The Construction Management Association of America offers Certified Construction Manager certification, which claims to cover the unique aspects of construction project management. The American National Standards Institute and International Organization for Standardization recognize this certification, according to CMAA. The organization also issues a Construction Manager in Training Certificate.

You can also get certifications from the American Institute of Constructors; it offers the Associate Constructor and Certified Professional Constructor. Colleges and universities offer certifications of various types related to construction management.

Project management certifications
Other valuable certificates for project managers are those from the Project Management Institute. While many require degrees, the Certified Associate in Project Management does not. It only requires 1,500 hours of project management experience. The cost is also very reasonable, and the certification fills the need for those un-degreed construction professionals who came up through the ranks based on experience.

Skills certificates
If you are a small business, specialty trades contractor, you can increase your standing on bids and open up new business opportunities by getting certified in related skills. For example, the American Concrete Institute offers a certificate in decorative flatwork.

For individuals, if you are your company’s go-to tech person, getting FAA’s Part 107 certification in drones—or any of the network security certifications—will help you stay current, and add more value to your contribution.

Safety certificates
There is no substitute for safety certifications, especially the OSHA 10-hour and 30-hour courses. The emphasis on safety remains strong, so after getting one, or both, of the OSHA certifications, other specialized safety training related to your specific job helps to increase your value to business owners and clients.

Going green or environmental
When it comes to green and environmental certifications, you need to consider the needs of your employer. There are so many companies offering certifications in this field that you can easily find yourself with a certificate that doesn’t actually fit what you want to do. If you’re not employed but looking, consider the type of company you aim to work for. A green building certification will fall short if you want to work in environmental construction.
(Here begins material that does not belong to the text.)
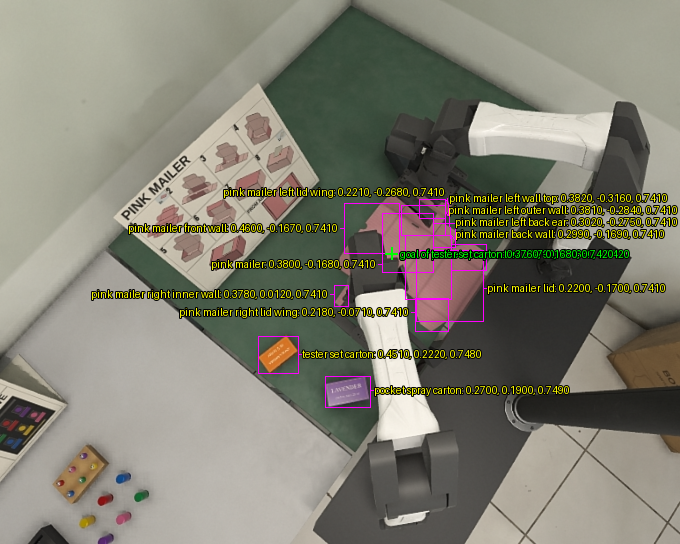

If already employed, consider the type of work your employer does and the type of client it serves. That will guide you to the appropriate certification. You should definitely discuss certifications with your boss. The goal is to get certified in work you want to do, while also boosting your value to your employer. When construction companies bid on jobs, they’ll usually highlight the relevant certifications of their employees.

Basic construction skills certs
People with no construction experience need a different kind of certification—the certification proving they know basic building techniques for the trade they are applying to. Communities across the country now offer bootstrap programs to anybody with the desire to learn construction. Some of these are connected with universities and colleges, while others are private efforts.

The National Center for Construction Education & Research offers industry-wide certifications for students and craftspeople. The organization keeps records of those who have completed the certifications so employers can easily check to confirm credentials. You can choose from over 70 craft certifications.

Others, like the 77 YouthBuild training programs across the country, aid at-risk youths in their efforts to finish their secondary schooling or equivalency programs while gaining skills and experience in building. In some cases, there is no cost, and there can be perks to go along with it, like dinners when you have to go to training at the end of the day.